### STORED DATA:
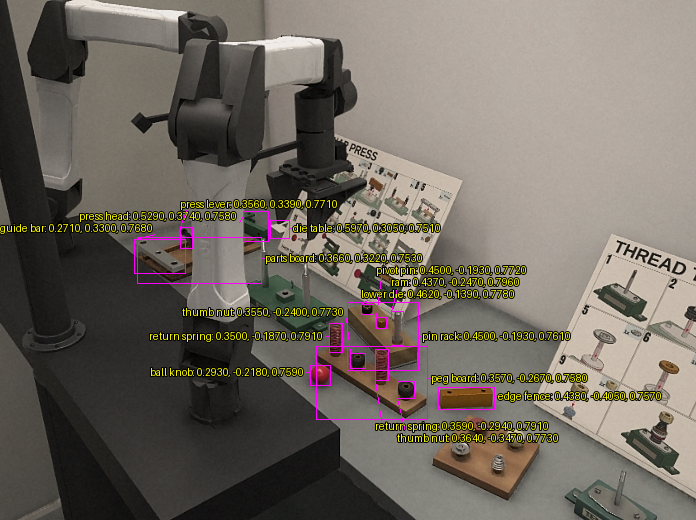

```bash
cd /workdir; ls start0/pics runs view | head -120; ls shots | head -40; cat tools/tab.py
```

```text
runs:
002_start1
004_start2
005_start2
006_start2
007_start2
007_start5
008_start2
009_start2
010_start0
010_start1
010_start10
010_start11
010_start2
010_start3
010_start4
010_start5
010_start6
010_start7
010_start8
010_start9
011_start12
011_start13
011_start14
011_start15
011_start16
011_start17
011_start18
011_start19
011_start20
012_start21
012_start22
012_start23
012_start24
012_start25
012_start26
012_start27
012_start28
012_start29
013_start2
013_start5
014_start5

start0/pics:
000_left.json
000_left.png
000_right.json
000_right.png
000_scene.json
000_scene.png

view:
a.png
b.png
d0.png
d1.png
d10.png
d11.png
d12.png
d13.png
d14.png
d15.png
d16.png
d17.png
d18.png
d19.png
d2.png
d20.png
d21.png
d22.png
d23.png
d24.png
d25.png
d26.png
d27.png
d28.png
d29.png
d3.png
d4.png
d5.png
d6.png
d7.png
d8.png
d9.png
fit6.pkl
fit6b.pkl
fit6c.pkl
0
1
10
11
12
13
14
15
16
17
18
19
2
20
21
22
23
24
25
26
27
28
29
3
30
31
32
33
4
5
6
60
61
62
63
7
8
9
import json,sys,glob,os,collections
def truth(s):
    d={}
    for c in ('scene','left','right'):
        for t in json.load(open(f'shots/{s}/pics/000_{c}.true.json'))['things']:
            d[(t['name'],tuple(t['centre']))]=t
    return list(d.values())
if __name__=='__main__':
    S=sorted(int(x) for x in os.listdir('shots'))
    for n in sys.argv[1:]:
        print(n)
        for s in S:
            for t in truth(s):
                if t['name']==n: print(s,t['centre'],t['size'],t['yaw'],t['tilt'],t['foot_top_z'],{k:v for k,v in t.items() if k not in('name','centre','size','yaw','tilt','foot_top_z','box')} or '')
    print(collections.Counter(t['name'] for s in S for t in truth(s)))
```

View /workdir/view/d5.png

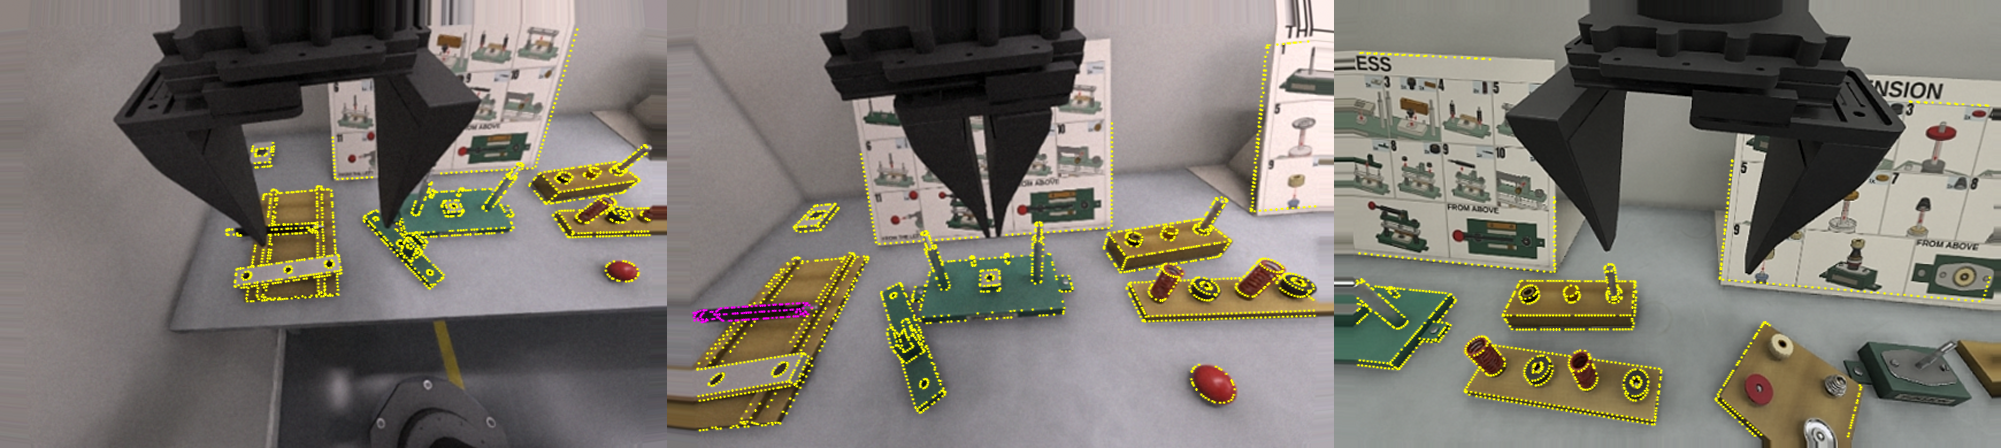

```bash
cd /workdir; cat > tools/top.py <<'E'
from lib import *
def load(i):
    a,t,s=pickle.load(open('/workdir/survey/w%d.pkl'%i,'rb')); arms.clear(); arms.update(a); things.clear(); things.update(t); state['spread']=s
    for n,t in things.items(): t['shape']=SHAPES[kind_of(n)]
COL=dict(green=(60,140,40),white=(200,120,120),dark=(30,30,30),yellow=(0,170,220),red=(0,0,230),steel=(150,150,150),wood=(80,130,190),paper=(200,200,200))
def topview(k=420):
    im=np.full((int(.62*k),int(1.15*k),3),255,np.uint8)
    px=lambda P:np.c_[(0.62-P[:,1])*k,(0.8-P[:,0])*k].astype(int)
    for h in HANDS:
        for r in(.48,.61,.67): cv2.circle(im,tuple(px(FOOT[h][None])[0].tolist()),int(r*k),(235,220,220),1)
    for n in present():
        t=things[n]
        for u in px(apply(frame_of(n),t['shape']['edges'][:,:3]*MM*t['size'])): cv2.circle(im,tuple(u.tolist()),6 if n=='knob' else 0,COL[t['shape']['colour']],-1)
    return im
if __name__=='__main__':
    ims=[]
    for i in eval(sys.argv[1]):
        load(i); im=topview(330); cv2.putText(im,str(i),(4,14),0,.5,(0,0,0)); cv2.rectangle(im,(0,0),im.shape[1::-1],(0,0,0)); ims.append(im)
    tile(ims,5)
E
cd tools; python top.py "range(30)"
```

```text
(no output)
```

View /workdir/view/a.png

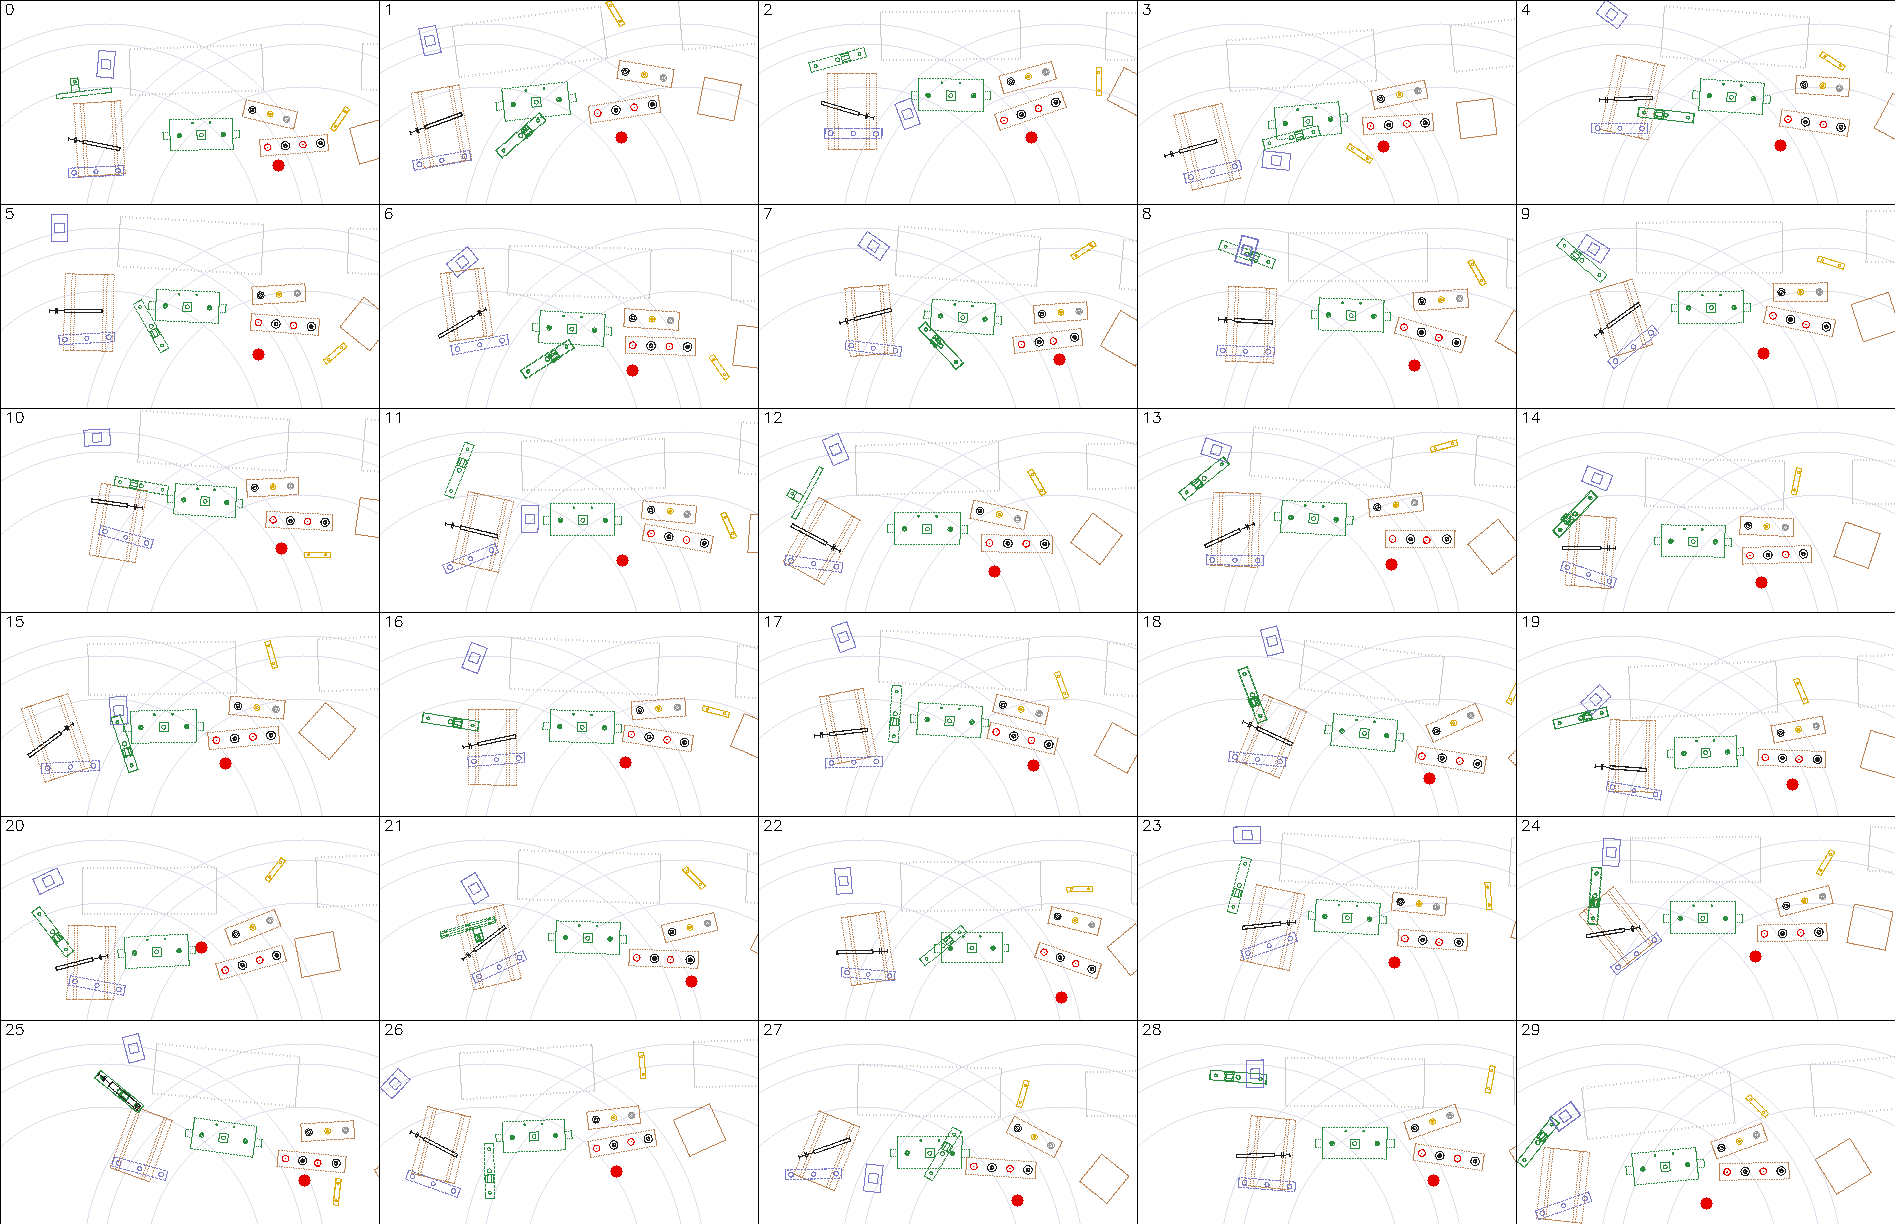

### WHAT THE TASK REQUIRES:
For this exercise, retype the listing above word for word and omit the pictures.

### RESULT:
```bash
cd /workdir; ls start0/pics runs view | head -120; ls shots | head -40; cat tools/tab.py
```

```text
runs:
002_start1
004_start2
005_start2
006_start2
007_start2
007_start5
008_start2
009_start2
010_start0
010_start1
010_start10
010_start11
010_start2
010_start3
010_start4
010_start5
010_start6
010_start7
010_start8
010_start9
011_start12
011_start13
011_start14
011_start15
011_start16
011_start17
011_start18
011_start19
011_start20
012_start21
012_start22
012_start23
012_start24
012_start25
012_start26
012_start27
012_start28
012_start29
013_start2
013_start5
014_start5

start0/pics:
000_left.json
000_left.png
000_right.json
000_right.png
000_scene.json
000_scene.png

view:
a.png
b.png
d0.png
d1.png
d10.png
d11.png
d12.png
d13.png
d14.png
d15.png
d16.png
d17.png
d18.png
d19.png
d2.png
d20.png
d21.png
d22.png
d23.png
d24.png
d25.png
d26.png
d27.png
d28.png
d29.png
d3.png
d4.png
d5.png
d6.png
d7.png
d8.png
d9.png
fit6.pkl
fit6b.pkl
fit6c.pkl
0
1
10
11
12
13
14
15
16
17
18
19
2
20
21
22
23
24
25
26
27
28
29
3
30
31
32
33
4
5
6
60
61
62
63
7
8
9
import json,sys,glob,os,collections
def truth(s):
    d={}
    for c in ('scene','left','right'):
        for t in json.load(open(f'shots/{s}/pics/000_{c}.true.json'))['things']:
            d[(t['name'],tuple(t['centre']))]=t
    return list(d.values())
if __name__=='__main__':
    S=sorted(int(x) for x in os.listdir('shots'))
    for n in sys.argv[1:]:
        print(n)
        for s in S:
            for t in truth(s):
                if t['name']==n: print(s,t['centre'],t['size'],t['yaw'],t['tilt'],t['foot_top_z'],{k:v for k,v in t.items() if k not in('name','centre','size','yaw','tilt','foot_top_z','box')} or '')
    print(collections.Counter(t['name'] for s in S for t in truth(s)))
```

View /workdir/view/d5.png


```bash
cd /workdir; cat > tools/top.py <<'E'
from lib import *
def load(i):
    a,t,s=pickle.load(open('/workdir/survey/w%d.pkl'%i,'rb')); arms.clear(); arms.update(a); things.clear(); things.update(t); state['spread']=s
    for n,t in things.items(): t['shape']=SHAPES[kind_of(n)]
COL=dict(green=(60,140,40),white=(200,120,120),dark=(30,30,30),yellow=(0,170,220),red=(0,0,230),steel=(150,150,150),wood=(80,130,190),paper=(200,200,200))
def topview(k=420):
    im=np.full((int(.62*k),int(1.15*k),3),255,np.uint8)
    px=lambda P:np.c_[(0.62-P[:,1])*k,(0.8-P[:,0])*k].astype(int)
    for h in HANDS:
        for r in(.48,.61,.67): cv2.circle(im,tuple(px(FOOT[h][None])[0].tolist()),int(r*k),(235,220,220),1)
    for n in present():
        t=things[n]
        for u in px(apply(frame_of(n),t['shape']['edges'][:,:3]*MM*t['size'])): cv2.circle(im,tuple(u.tolist()),6 if n=='knob' else 0,COL[t['shape']['colour']],-1)
    return im
if __name__=='__main__':
    ims=[]
    for i in eval(sys.argv[1]):
        load(i); im=topview(330); cv2.putText(im,str(i),(4,14),0,.5,(0,0,0)); cv2.rectangle(im,(0,0),im.shape[1::-1],(0,0,0)); ims.append(im)
    tile(ims,5)
E
cd tools; python top.py "range(30)"
```

```text
(no output)
```

View /workdir/view/a.png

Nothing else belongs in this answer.